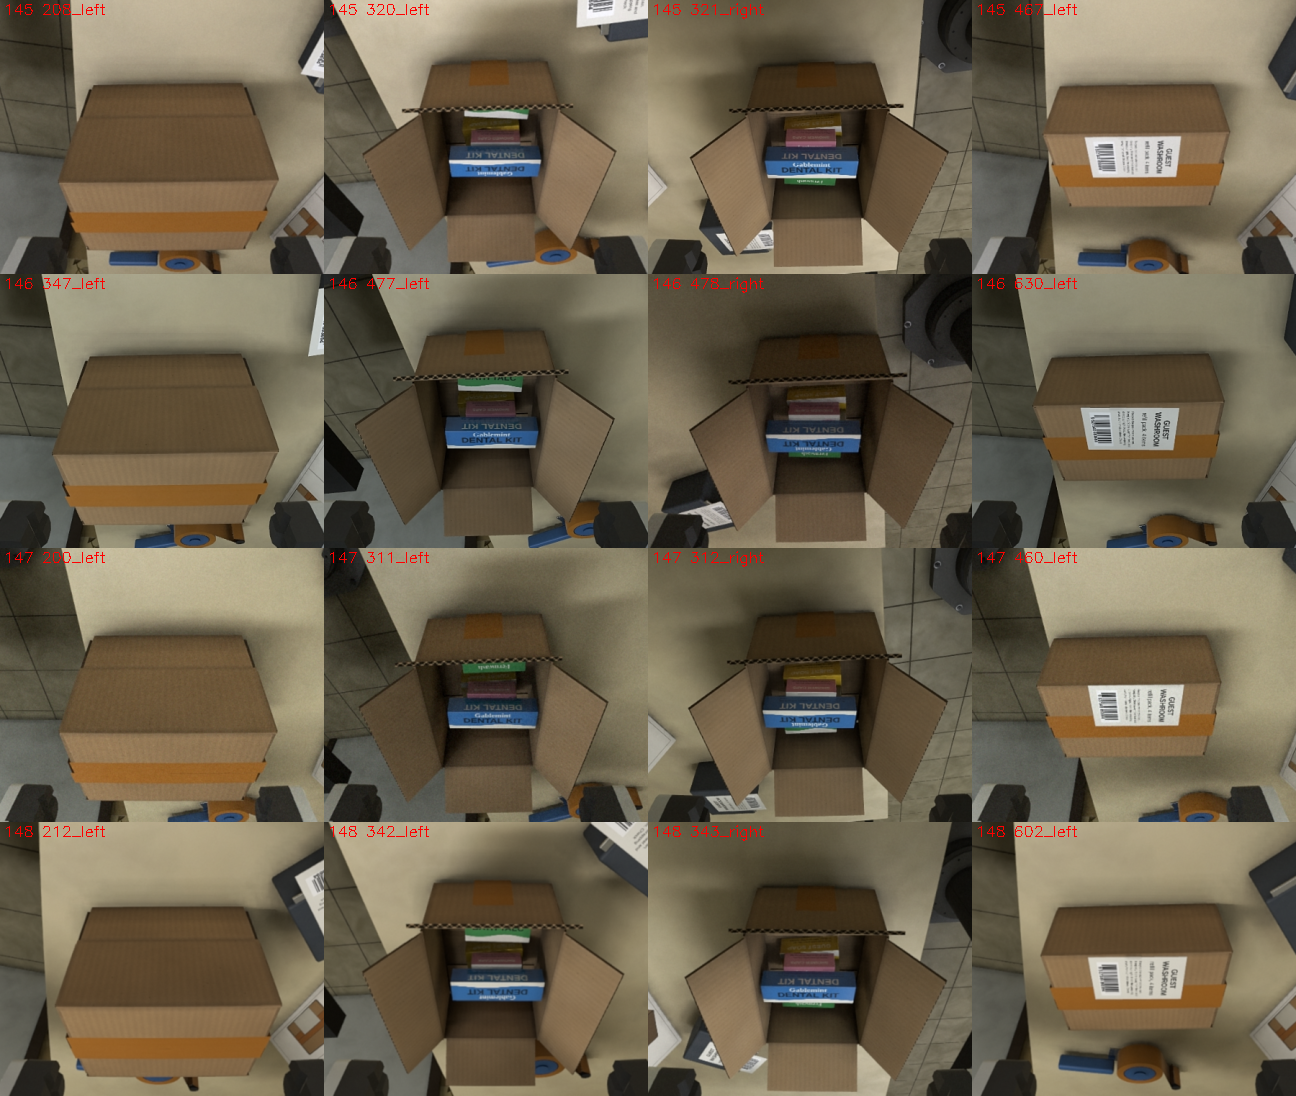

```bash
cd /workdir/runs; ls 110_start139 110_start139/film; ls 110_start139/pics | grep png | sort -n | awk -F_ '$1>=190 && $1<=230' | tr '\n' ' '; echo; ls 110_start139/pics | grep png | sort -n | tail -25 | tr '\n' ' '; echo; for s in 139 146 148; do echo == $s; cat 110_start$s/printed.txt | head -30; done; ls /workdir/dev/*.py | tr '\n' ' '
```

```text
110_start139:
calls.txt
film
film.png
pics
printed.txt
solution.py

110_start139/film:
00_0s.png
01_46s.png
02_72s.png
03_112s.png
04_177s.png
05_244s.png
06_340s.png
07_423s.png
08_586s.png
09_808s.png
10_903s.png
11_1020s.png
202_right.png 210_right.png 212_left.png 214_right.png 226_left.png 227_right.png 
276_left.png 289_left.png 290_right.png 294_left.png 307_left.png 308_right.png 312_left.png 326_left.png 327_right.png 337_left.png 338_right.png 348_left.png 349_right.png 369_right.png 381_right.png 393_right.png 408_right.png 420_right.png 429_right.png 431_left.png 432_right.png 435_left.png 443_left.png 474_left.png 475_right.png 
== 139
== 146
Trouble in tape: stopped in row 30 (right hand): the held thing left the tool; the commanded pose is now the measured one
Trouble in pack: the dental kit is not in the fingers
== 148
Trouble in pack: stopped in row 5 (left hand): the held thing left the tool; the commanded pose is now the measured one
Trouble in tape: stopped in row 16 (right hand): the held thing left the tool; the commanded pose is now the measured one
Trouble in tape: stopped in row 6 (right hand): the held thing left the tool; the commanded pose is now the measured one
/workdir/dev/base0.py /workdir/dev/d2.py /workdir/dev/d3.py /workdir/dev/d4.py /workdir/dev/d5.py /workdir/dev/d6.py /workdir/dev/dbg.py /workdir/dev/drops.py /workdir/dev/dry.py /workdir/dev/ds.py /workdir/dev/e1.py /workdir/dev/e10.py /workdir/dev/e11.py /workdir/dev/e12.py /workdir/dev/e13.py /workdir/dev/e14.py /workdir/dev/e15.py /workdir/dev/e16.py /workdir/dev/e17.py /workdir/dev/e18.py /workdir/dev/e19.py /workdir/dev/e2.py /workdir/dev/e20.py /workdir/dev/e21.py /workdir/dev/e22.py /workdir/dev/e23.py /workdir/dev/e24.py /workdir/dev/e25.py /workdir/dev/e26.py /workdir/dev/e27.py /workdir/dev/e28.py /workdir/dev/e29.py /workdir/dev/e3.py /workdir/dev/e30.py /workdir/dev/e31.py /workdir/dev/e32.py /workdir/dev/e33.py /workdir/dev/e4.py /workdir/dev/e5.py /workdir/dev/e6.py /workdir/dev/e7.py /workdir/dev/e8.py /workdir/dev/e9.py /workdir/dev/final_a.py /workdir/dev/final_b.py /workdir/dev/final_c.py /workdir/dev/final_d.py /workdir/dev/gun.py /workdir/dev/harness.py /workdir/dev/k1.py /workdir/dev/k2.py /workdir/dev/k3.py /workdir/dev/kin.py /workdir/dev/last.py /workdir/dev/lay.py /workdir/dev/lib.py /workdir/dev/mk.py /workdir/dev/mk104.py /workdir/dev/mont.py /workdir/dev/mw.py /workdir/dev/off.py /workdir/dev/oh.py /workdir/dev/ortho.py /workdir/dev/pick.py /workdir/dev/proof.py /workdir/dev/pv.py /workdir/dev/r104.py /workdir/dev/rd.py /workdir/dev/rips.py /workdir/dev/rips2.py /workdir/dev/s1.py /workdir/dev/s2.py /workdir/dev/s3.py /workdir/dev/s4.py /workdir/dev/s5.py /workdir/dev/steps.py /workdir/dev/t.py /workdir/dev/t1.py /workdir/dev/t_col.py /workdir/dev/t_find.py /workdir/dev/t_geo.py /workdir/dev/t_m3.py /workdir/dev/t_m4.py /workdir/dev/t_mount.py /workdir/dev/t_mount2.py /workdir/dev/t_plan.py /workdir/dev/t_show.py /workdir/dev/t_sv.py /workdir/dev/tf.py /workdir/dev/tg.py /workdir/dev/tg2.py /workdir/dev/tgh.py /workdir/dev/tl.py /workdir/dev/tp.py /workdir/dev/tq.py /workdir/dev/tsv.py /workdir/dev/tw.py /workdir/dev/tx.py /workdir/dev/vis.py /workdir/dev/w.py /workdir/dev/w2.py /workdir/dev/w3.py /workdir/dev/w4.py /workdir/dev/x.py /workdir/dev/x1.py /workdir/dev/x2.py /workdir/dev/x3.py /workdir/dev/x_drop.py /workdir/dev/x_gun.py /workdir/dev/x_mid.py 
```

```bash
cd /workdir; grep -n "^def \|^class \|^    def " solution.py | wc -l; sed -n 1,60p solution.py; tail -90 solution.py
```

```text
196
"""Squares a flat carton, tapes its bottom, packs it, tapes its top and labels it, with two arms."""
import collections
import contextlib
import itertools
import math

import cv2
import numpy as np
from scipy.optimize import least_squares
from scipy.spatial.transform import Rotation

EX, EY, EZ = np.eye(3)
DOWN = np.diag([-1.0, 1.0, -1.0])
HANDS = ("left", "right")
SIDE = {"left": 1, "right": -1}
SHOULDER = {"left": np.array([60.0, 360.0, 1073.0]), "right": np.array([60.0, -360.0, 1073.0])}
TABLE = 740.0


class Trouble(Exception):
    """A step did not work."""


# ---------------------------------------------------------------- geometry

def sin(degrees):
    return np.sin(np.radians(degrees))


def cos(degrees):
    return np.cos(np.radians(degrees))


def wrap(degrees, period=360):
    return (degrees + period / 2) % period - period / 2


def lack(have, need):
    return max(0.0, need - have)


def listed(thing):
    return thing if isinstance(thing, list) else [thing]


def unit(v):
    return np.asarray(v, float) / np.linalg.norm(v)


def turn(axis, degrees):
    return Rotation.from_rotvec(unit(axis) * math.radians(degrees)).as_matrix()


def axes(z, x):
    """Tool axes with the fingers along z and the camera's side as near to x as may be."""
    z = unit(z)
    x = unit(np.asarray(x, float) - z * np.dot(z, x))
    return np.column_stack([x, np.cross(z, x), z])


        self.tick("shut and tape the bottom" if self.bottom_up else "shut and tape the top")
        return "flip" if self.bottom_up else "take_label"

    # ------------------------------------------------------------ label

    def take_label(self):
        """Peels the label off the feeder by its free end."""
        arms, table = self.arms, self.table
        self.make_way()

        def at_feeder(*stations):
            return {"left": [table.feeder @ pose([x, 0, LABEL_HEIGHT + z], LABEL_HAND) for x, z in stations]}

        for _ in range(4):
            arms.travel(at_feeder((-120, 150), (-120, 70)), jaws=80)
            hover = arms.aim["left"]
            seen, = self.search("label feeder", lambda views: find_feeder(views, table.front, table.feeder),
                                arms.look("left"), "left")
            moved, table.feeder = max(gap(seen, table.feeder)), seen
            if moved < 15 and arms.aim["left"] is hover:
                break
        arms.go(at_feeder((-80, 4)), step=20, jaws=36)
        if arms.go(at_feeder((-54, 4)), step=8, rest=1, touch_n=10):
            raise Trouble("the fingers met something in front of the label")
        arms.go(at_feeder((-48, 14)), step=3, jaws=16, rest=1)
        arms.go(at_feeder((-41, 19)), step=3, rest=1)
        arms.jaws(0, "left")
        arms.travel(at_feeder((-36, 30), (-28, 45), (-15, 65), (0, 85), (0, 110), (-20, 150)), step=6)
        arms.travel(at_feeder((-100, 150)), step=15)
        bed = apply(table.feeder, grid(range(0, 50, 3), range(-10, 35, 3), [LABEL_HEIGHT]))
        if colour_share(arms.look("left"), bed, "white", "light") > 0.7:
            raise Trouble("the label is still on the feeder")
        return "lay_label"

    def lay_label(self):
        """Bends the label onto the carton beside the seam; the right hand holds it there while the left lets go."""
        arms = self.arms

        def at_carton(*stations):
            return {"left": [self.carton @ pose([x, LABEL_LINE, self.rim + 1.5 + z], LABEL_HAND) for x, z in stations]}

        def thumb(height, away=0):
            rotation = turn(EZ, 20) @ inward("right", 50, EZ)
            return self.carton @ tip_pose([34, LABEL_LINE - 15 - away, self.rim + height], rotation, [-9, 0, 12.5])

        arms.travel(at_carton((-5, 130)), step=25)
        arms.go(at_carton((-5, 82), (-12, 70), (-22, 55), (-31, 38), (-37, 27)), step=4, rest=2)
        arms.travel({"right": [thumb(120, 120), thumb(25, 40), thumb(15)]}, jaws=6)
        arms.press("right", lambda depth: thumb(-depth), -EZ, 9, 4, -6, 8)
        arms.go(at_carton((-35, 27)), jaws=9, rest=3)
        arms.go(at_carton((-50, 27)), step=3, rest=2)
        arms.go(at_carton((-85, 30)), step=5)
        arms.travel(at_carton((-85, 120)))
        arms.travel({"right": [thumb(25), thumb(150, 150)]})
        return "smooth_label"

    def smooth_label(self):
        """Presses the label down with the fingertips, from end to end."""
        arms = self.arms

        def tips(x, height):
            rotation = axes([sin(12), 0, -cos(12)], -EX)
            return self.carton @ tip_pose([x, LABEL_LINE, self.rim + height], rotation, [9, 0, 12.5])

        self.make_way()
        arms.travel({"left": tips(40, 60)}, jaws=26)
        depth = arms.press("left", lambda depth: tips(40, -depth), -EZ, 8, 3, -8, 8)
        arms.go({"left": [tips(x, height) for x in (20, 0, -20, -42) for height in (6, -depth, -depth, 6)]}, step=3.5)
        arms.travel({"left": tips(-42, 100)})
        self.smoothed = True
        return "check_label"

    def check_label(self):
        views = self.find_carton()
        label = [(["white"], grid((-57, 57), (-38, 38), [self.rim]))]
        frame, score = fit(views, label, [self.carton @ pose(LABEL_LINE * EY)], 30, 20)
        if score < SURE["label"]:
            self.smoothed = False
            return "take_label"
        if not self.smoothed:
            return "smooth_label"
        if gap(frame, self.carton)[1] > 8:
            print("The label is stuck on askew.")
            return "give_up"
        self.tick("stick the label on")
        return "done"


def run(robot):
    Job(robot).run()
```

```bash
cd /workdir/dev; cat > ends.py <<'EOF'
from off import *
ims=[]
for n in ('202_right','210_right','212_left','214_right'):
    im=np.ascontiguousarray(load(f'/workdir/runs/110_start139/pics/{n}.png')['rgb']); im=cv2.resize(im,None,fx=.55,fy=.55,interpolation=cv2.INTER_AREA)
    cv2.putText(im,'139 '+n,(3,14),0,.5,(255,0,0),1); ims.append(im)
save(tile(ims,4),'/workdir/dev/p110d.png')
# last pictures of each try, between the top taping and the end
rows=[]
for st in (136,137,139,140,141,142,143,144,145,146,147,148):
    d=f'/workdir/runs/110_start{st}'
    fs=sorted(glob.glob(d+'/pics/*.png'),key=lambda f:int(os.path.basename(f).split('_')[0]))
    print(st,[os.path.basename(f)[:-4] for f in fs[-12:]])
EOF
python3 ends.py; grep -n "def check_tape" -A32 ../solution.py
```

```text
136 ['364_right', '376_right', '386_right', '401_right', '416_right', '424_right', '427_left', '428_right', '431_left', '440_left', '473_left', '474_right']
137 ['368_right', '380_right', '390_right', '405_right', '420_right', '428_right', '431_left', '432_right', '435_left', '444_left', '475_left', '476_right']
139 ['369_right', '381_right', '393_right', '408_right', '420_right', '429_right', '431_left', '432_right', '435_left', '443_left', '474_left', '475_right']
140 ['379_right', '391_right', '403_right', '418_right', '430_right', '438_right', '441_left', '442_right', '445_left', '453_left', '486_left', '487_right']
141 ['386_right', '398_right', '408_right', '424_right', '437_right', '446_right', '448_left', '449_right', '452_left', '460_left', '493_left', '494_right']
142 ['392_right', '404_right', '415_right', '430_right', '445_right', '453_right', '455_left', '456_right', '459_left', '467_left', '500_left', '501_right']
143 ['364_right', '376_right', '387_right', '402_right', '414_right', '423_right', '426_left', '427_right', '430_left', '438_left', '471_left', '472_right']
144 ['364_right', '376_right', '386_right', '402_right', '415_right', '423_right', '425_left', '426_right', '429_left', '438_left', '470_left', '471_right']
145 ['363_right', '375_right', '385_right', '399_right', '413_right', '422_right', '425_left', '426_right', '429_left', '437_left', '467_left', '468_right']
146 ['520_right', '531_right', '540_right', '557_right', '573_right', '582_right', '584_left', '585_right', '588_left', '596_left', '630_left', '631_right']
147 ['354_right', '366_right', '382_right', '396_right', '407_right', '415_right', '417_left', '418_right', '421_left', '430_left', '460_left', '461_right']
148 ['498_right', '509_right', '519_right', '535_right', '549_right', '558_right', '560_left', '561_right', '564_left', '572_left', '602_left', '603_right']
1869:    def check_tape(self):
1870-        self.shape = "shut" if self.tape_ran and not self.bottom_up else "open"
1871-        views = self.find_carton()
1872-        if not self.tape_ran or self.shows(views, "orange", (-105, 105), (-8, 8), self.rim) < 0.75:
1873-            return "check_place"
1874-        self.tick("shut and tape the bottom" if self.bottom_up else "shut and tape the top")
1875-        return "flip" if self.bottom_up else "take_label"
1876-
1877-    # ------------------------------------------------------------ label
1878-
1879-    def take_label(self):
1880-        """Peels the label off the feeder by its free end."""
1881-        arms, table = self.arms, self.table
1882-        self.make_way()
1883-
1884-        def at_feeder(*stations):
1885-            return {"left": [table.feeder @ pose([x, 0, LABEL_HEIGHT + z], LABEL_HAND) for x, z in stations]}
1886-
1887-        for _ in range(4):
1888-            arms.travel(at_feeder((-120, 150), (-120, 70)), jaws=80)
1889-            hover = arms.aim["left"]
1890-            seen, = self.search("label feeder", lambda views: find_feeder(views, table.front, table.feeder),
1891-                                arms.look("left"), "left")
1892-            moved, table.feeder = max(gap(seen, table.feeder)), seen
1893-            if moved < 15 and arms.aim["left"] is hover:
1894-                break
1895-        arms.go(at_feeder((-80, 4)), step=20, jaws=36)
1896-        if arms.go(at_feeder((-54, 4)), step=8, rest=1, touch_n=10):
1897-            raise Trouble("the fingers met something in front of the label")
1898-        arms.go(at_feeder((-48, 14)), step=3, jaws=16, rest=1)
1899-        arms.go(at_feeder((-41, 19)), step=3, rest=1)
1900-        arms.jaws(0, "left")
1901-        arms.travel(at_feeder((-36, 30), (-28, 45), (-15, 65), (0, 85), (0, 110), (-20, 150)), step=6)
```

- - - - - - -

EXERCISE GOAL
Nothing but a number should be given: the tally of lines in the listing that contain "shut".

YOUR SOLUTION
3